You didn't answer the questions I asked earlier.

Do you understand why there are no i$\cdot$ j or i$\cdot$ k (etc.) terms? Or why you don't need to include the i$\cdot$ i and j$\cdot$ j (etc.) terms?

v1⋅v2 = a₁c₁(b₁) + a₂c₂(b₂) + ... + a_kc_k(b_k)

= a₁c₁(1) + a₂c₂(1) + ... + a_kc_k(1)

 

[LosTacos]

v1⋅v2 = a₁b₁ + a₂b₂ + ... + a_kb_k
v2 = b₁c₁ + b₂c₂ + ... + b_kc_k

v1⋅v2 = (a₁b₁)c₁ + (a₂b₂)c₂ + ... + (a_kb_k)c_k

v1⋅v2 = (a₁c₁)b₁ + (a₂c₂)b₂ + ... + (a_kc_k)b_k

 

[Mark44]

Now you're just guessing...

 

[LosTacos]

I used the fact that (kx)⋅y = k(x⋅y). Since the basis is orthonormal, all the vectors are unit vectors. Therefore, they are each = 1. So, I took the fact that 1 times xy = xy

 

[Mark44]

v1⋅v2 = a₁b₁ + a₂b₂ + ... + a_kb_k
v2 = b₁c₁ + b₂c₂ + ... + b_kc_k

If you're following Fredrik's suggestion, the first equation above should be
v₁ = a₁b₁ + a₂b₂ + ... + a_kb_k

The second equation would be better written as
v₂ = c₁b₁ + c₂b₂ + ... + c_kb_k

(I added bolding to make the vectors more obvious.)

So v₁ $\cdot$ v₂ = (a₁b₁ + a₂b₂ + ... + a_kb_k) $\cdot$ (c₁b₁ + c₂b₂ + ... + c_kb_k)

Now what do you get, showing the intermediate steps?

v1⋅v2 = (a₁b₁)c₁ + (a₂b₂)c₂ + ... + (a_kb_k)c_k

v1⋅v2 = (a₁c₁)b₁ + (a₂c₂)b₂ + ... + (a_kc_k)b_k

I used the fact that (kx)⋅y = k(x⋅y). Since the basis is orthonormal, all the vectors are unit vectors. Therefore, they are each = 1. So, I took the fact that 1 times xy = xy

No, their magnitudes are 1. They are all still vectors, so they can't be equal to the number 1. For example, |b₂| = 1, but b₂ ≠ 1.

 

[LosTacos]

v1⋅v2 = (a₁b₁ + a₂b₂ + ... + a_kb_k)⋅ (b₁c₁ + b₂c₂ + ... + b_kc_k)
= ((a₁b₁)(b₁c₁) + (a₂b₂)(b₂c₂) + ... + (a_kb_k)(b_kc_k)

 

[Mark44]

v1⋅v2 = (a₁b₁ + a₂b₂ + ... + a_kb_k)⋅ (b₁c₁ + b₂c₂ + ... + b_kc_k)
= ((a₁b₁)(b₁c₁) + (a₂b₂)(b₂c₂) + ... + (a_kb_k)(b_kc_k)

Since each vector has k terms, there should be k² products.

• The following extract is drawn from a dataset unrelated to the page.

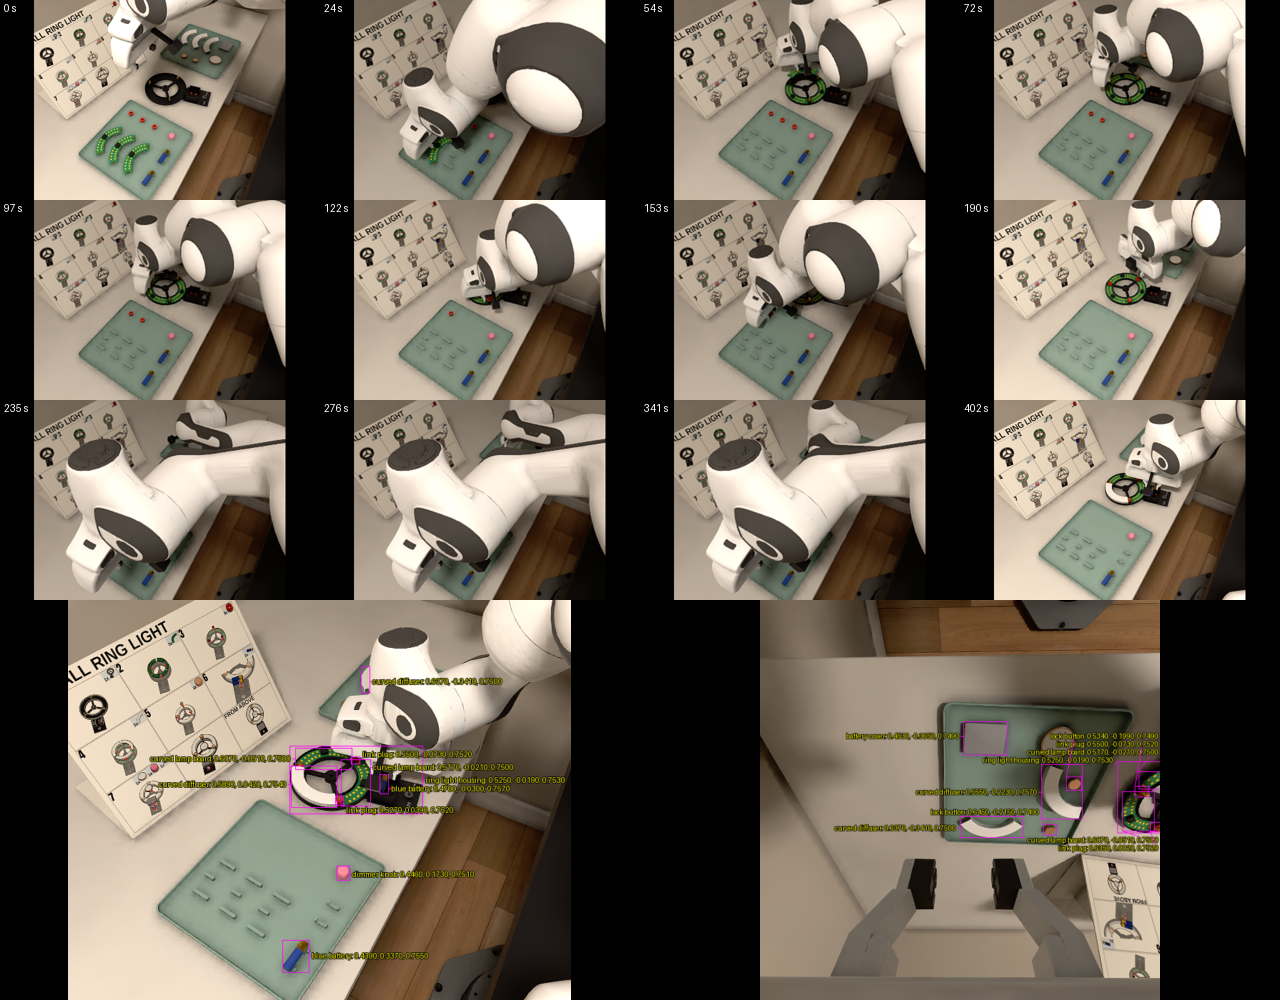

I see only k of them. You're missing most of them. Also, which things are vectors in what you wrote. I made an extra effort to indicate the things that were vectors in my last post.

 

[LosTacos]

The b's would be squared because they are in each vector.

 

[Fredrik]

v1⋅v2 = (a₁b₁ + a₂b₂ + ... + a_kb_k)⋅ (b₁c₁ + b₂c₂ + ... + b_kc_k)
=

Would you know how to handle this if we (temporarily) denote the first factor by x?

v1⋅v2 = (a₁b₁ + a₂b₂ + ... + a_kb_k)⋅ (b₁c₁ + b₂c₂ + ... + b_kc_k)
= x·(b₁c₁ + b₂c₂ + ... + b_kc_k) =

Edit: I just noticed something that Mark44 has already made a comment about. The order of the bs and the cs there is pretty odd. We usually write the number first, and the vector second. So it would be better to write $c_1b_1$ instead of $b_1c_1$, and it would be even better to use a notation like $c_1\mathbf b_1$.

 

[LosTacos]

Yes, it would be (b₁x)c₁ + (b₂x)c₂ + ... +(b₁x)c_k

 

[Fredrik]

Yes, but it would make more sense to write it as $c_1 x\cdot b_1+\cdots+c_k x\cdot b_k$. Now consider an arbitrary term from this sum, $c_i x\cdot b_i$. What will this term look like if you use the definition of x?